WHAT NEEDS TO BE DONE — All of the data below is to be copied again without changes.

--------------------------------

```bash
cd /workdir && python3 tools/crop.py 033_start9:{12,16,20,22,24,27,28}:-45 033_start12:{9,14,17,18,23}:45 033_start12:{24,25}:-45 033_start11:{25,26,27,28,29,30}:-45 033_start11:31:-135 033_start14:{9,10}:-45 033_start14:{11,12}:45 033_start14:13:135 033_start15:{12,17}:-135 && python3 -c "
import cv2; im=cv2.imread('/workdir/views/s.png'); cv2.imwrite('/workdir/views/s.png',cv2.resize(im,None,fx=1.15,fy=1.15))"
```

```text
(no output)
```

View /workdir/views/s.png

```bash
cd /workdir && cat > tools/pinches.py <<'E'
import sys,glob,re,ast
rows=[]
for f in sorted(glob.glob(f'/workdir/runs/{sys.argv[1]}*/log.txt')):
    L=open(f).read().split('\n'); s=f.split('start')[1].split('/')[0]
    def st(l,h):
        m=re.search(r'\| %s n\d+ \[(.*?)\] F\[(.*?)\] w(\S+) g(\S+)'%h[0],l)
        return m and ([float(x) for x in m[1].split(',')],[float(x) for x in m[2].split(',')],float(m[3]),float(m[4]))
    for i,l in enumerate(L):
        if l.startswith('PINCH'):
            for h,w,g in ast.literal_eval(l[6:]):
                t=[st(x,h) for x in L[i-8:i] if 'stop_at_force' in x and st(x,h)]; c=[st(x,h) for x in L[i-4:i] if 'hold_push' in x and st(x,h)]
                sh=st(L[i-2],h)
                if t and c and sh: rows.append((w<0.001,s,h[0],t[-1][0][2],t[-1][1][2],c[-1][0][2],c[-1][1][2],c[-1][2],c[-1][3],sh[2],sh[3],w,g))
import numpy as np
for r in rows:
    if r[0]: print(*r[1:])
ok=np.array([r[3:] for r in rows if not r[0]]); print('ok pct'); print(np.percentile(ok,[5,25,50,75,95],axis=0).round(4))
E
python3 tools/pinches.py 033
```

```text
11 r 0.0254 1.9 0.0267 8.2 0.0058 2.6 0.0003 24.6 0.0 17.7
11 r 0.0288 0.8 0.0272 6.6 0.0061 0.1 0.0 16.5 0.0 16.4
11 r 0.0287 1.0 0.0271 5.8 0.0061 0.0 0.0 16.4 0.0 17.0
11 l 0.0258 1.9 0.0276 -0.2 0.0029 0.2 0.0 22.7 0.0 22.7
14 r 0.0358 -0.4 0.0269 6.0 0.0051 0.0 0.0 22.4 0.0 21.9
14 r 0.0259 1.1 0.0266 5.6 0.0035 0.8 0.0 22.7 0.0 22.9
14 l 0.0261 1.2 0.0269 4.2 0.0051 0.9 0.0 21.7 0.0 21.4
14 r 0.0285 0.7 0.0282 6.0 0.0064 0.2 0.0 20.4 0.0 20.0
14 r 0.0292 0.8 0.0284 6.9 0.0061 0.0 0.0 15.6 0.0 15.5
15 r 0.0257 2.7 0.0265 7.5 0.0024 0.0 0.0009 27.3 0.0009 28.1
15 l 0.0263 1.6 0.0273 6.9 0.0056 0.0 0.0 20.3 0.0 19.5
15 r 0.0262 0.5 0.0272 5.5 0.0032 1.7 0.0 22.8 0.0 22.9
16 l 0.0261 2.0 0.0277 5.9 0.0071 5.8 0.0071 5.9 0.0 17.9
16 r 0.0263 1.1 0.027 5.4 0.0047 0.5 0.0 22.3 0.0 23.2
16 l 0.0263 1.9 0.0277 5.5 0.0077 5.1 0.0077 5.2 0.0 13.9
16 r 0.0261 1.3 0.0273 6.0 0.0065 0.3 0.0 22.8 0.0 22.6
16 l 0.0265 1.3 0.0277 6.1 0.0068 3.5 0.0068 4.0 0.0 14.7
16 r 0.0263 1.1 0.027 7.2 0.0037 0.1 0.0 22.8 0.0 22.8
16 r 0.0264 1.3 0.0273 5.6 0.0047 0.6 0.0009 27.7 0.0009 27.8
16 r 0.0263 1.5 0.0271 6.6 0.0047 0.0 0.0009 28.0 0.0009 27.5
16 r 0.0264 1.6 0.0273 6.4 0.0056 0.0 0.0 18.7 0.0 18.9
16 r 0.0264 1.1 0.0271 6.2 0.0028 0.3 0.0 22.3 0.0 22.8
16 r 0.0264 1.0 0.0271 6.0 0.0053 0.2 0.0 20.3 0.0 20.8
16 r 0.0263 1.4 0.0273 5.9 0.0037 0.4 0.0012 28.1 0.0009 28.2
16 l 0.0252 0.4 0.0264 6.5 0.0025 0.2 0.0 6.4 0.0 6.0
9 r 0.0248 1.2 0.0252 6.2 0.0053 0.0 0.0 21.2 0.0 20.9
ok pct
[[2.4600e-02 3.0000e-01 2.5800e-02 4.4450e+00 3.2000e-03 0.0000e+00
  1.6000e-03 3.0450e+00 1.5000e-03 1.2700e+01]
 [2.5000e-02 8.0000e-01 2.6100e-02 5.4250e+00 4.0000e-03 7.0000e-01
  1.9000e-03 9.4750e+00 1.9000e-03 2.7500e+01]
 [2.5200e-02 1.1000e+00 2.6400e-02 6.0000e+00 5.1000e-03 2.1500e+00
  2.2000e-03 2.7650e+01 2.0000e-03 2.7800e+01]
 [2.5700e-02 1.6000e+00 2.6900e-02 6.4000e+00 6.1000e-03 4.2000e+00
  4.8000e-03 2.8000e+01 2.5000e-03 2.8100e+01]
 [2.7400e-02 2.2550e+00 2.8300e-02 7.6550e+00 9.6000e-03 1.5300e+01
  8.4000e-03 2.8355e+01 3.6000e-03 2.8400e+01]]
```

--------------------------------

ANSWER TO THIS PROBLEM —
```bash
cd /workdir && python3 tools/crop.py 033_start9:{12,16,20,22,24,27,28}:-45 033_start12:{9,14,17,18,23}:45 033_start12:{24,25}:-45 033_start11:{25,26,27,28,29,30}:-45 033_start11:31:-135 033_start14:{9,10}:-45 033_start14:{11,12}:45 033_start14:13:135 033_start15:{12,17}:-135 && python3 -c "
import cv2; im=cv2.imread('/workdir/views/s.png'); cv2.imwrite('/workdir/views/s.png',cv2.resize(im,None,fx=1.15,fy=1.15))"
```

```text
(no output)
```

View /workdir/views/s.png

```bash
cd /workdir && cat > tools/pinches.py <<'E'
import sys,glob,re,ast
rows=[]
for f in sorted(glob.glob(f'/workdir/runs/{sys.argv[1]}*/log.txt')):
    L=open(f).read().split('\n'); s=f.split('start')[1].split('/')[0]
    def st(l,h):
        m=re.search(r'\| %s n\d+ \[(.*?)\] F\[(.*?)\] w(\S+) g(\S+)'%h[0],l)
        return m and ([float(x) for x in m[1].split(',')],[float(x) for x in m[2].split(',')],float(m[3]),float(m[4]))
    for i,l in enumerate(L):
        if l.startswith('PINCH'):
            for h,w,g in ast.literal_eval(l[6:]):
                t=[st(x,h) for x in L[i-8:i] if 'stop_at_force' in x and st(x,h)]; c=[st(x,h) for x in L[i-4:i] if 'hold_push' in x and st(x,h)]
                sh=st(L[i-2],h)
                if t and c and sh: rows.append((w<0.001,s,h[0],t[-1][0][2],t[-1][1][2],c[-1][0][2],c[-1][1][2],c[-1][2],c[-1][3],sh[2],sh[3],w,g))
import numpy as np
for r in rows:
    if r[0]: print(*r[1:])
ok=np.array([r[3:] for r in rows if not r[0]]); print('ok pct'); print(np.percentile(ok,[5,25,50,75,95],axis=0).round(4))
E
python3 tools/pinches.py 033
```

```text
11 r 0.0254 1.9 0.0267 8.2 0.0058 2.6 0.0003 24.6 0.0 17.7
11 r 0.0288 0.8 0.0272 6.6 0.0061 0.1 0.0 16.5 0.0 16.4
11 r 0.0287 1.0 0.0271 5.8 0.0061 0.0 0.0 16.4 0.0 17.0
11 l 0.0258 1.9 0.0276 -0.2 0.0029 0.2 0.0 22.7 0.0 22.7
14 r 0.0358 -0.4 0.0269 6.0 0.0051 0.0 0.0 22.4 0.0 21.9
14 r 0.0259 1.1 0.0266 5.6 0.0035 0.8 0.0 22.7 0.0 22.9
14 l 0.0261 1.2 0.0269 4.2 0.0051 0.9 0.0 21.7 0.0 21.4
14 r 0.0285 0.7 0.0282 6.0 0.0064 0.2 0.0 20.4 0.0 20.0
14 r 0.0292 0.8 0.0284 6.9 0.0061 0.0 0.0 15.6 0.0 15.5
15 r 0.0257 2.7 0.0265 7.5 0.0024 0.0 0.0009 27.3 0.0009 28.1
15 l 0.0263 1.6 0.0273 6.9 0.0056 0.0 0.0 20.3 0.0 19.5
15 r 0.0262 0.5 0.0272 5.5 0.0032 1.7 0.0 22.8 0.0 22.9
16 l 0.0261 2.0 0.0277 5.9 0.0071 5.8 0.0071 5.9 0.0 17.9
16 r 0.0263 1.1 0.027 5.4 0.0047 0.5 0.0 22.3 0.0 23.2
16 l 0.0263 1.9 0.0277 5.5 0.0077 5.1 0.0077 5.2 0.0 13.9
16 r 0.0261 1.3 0.0273 6.0 0.0065 0.3 0.0 22.8 0.0 22.6
16 l 0.0265 1.3 0.0277 6.1 0.0068 3.5 0.0068 4.0 0.0 14.7
16 r 0.0263 1.1 0.027 7.2 0.0037 0.1 0.0 22.8 0.0 22.8
16 r 0.0264 1.3 0.0273 5.6 0.0047 0.6 0.0009 27.7 0.0009 27.8
16 r 0.0263 1.5 0.0271 6.6 0.0047 0.0 0.0009 28.0 0.0009 27.5
16 r 0.0264 1.6 0.0273 6.4 0.0056 0.0 0.0 18.7 0.0 18.9
16 r 0.0264 1.1 0.0271 6.2 0.0028 0.3 0.0 22.3 0.0 22.8
16 r 0.0264 1.0 0.0271 6.0 0.0053 0.2 0.0 20.3 0.0 20.8
16 r 0.0263 1.4 0.0273 5.9 0.0037 0.4 0.0012 28.1 0.0009 28.2
16 l 0.0252 0.4 0.0264 6.5 0.0025 0.2 0.0 6.4 0.0 6.0
9 r 0.0248 1.2 0.0252 6.2 0.0053 0.0 0.0 21.2 0.0 20.9
ok pct
[[2.4600e-02 3.0000e-01 2.5800e-02 4.4450e+00 3.2000e-03 0.0000e+00
  1.6000e-03 3.0450e+00 1.5000e-03 1.2700e+01]
 [2.5000e-02 8.0000e-01 2.6100e-02 5.4250e+00 4.0000e-03 7.0000e-01
  1.9000e-03 9.4750e+00 1.9000e-03 2.7500e+01]
 [2.5200e-02 1.1000e+00 2.6400e-02 6.0000e+00 5.1000e-03 2.1500e+00
  2.2000e-03 2.7650e+01 2.0000e-03 2.7800e+01]
 [2.5700e-02 1.6000e+00 2.6900e-02 6.4000e+00 6.1000e-03 4.2000e+00
  4.8000e-03 2.8000e+01 2.5000e-03 2.8100e+01]
 [2.7400e-02 2.2550e+00 2.8300e-02 7.6550e+00 9.6000e-03 1.5300e+01
  8.4000e-03 2.8355e+01 3.6000e-03 2.8400e+01]]
```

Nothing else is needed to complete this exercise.